I have a perspective on the Democratic message and on fundraisers. My thirty year career as a Financial Advisor put me in daily contact with people who sought greater prosperity for themselves. Yes, a few people say they have no interest in money and they disdain wealth and the wealthy, but my observation was that most people do not dislike money, and indeed would be happy to have a little more of it, maybe a lot more. It is one reason why they work, save, and invest. A great many people buy lottery tickets for fun. The idea of being wealthy seems attractive. 

It is also my observation that most people think that people much richer than themselves ought to be paying more in taxes. Yet, simultaneously, most people believe in social mobility and do not consider themselves locked into "working class," and don't consider themselves to be in inevitable conflict with richer people. 

What a tangle.

That means Democratic candidates need to thread a needle, but there is a path. 

They can support more progressive tax policies, plus greater health care, education, and other services for deserving people, i.e. people like themselves. That is popular. But attacks on the rich backfire. People don't hate the rich. They want to tax them, yes, but they also want to be one of them. It is bad politics for Democrats to make prosperous Americans their political enemy. 
Every campaign has a website and donation button.

A lot of rich folks are Democrats. They show up at fundraisers to lend support. Some people click the internet button and give $10. Others click it and give $1,000. They are all Americans.



3 comments:

Rick Millward said...

"I've been rich and I've been poor. Believe me rich is better". - Mae West

We are fortunate that America is a wealthy nation, but that wealth is not being re-invested in the environment, infrastructure, and well being of all the citizens due to the politics of greed. Republican conservative policies have failed to bring the promised prosperity and are increasingly being seen a a fraud, a ruse to insure the traditional Republican constituency is untaxed, unregulated and in control of the government at the expense of the majority.

Progressives believe this is not sustainable, and would change the equation to one of more economic and social justice.

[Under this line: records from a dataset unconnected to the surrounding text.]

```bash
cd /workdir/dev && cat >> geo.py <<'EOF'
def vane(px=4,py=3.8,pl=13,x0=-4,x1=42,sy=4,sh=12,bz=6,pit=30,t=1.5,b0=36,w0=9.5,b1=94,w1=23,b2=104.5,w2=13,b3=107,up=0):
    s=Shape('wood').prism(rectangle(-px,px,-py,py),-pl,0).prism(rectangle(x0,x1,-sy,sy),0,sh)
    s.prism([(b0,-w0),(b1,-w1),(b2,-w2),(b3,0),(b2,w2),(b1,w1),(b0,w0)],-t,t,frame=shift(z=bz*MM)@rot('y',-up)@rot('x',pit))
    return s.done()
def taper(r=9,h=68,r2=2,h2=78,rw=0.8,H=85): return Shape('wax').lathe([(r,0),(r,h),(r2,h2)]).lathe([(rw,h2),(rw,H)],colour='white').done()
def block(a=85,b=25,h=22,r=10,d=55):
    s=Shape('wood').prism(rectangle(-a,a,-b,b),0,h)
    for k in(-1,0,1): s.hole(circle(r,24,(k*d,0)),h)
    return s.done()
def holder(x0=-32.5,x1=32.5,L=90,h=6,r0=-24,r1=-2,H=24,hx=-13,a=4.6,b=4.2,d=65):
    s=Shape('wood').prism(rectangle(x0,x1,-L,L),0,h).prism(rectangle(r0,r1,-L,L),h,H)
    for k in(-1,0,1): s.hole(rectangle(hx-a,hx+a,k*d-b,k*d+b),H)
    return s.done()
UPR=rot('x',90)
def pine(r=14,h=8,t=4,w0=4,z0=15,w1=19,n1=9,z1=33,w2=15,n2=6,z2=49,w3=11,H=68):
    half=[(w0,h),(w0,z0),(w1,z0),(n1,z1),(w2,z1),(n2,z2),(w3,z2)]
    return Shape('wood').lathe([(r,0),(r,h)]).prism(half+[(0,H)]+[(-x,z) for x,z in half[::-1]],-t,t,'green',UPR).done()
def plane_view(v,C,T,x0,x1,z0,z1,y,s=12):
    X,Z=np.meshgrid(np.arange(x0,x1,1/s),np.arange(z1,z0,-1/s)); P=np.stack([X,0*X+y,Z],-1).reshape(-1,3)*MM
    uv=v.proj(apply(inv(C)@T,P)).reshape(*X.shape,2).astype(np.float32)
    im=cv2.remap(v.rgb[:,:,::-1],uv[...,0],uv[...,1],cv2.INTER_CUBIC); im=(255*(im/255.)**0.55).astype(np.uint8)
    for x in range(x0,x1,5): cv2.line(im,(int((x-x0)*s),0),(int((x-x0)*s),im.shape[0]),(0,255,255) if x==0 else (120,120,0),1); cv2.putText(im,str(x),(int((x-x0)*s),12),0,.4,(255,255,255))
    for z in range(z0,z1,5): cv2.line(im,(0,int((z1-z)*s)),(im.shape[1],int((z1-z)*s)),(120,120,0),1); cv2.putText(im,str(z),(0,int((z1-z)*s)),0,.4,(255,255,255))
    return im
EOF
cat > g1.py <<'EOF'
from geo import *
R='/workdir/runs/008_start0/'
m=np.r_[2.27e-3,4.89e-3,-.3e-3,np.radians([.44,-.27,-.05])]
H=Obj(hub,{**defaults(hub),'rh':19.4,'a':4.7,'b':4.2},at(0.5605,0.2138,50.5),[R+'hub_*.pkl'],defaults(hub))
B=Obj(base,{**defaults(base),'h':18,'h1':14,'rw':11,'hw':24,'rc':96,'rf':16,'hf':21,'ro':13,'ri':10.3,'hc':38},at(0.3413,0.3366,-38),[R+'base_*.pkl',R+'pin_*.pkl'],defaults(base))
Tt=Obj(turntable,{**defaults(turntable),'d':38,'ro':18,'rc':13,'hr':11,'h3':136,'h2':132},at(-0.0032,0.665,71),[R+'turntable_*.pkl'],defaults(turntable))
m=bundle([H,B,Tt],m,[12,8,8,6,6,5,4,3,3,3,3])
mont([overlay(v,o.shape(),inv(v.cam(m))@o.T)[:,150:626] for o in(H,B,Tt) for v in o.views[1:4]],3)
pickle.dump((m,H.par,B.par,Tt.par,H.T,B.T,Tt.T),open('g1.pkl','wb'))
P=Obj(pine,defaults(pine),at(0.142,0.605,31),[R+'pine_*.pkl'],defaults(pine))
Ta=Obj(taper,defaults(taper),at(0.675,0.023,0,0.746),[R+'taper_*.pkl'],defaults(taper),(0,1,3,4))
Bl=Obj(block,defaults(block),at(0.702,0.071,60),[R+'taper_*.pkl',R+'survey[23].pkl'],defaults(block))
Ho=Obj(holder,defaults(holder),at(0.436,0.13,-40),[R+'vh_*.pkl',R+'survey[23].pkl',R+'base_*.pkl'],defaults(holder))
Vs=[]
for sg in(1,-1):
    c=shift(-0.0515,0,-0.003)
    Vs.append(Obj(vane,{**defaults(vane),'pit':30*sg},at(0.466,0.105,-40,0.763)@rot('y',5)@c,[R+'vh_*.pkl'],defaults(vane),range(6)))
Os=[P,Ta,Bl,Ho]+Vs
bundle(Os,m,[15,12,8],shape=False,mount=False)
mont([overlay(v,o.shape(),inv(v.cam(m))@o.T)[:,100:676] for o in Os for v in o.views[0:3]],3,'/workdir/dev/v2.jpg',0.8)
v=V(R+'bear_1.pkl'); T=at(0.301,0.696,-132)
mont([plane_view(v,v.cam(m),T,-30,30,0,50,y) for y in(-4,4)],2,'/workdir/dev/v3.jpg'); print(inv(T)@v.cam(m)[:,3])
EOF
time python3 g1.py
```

As long as elections are privately funded Republicans will have the advantage however, since forcing Democrats to raise absurd amounts of money effectively nulls the argument for public funding, and opens Democrats to charges of hypocrisy from their own side.

Andy Seles said...

Well said, Rick, however, Democrats were not "forced" to become the hypocrites they have, in general, become. Look to the DLC during the Clinton years when, rather than to do the hard work of reviving the labor movement, Slick Willie went to Wall Street.
Peter, your defense of the status quo is idealistic, Horatio Alger stuff, IMHO although I wish pulling oneself up by the bootstraps were still possible: “The probability of ending where you start has gone up, and the probability of moving up from where you start has gone down,” Carr said. For instance, the chance that someone starting in the bottom 10 percent would move above the 40th percentile decreased by 16 percent. The chance that someone starting in the middle of the earnings distribution would reach one of the top two earnings deciles decreased by 20 percent. Yet people who started in the seventh decile are 12 percent more likely to end up in the fifth or sixth decile—a drop in earnings—than they used to be." https://www.theatlantic.com/business/archive/2016/07/social-mobility-america/491240/ Bottom line:"Poor at 20, Poor for Life." That's because, with financialization of the economy, income disparity cannot match wealth disparity which is passed on.

Andy Seles

Anonymous said...

Purchasing some Xmas gifts at Barnes & Noble, the clerk told me “to keep from being homeless, I have to live in a two bedroom house with 7 roommates. It seems like they want you to be homeless, but it’s illegal to be homeless.” He didn’t seem to be a person with $100K in student loans for a worthless degree. Too much disparity. This is America, not India. We have to do better.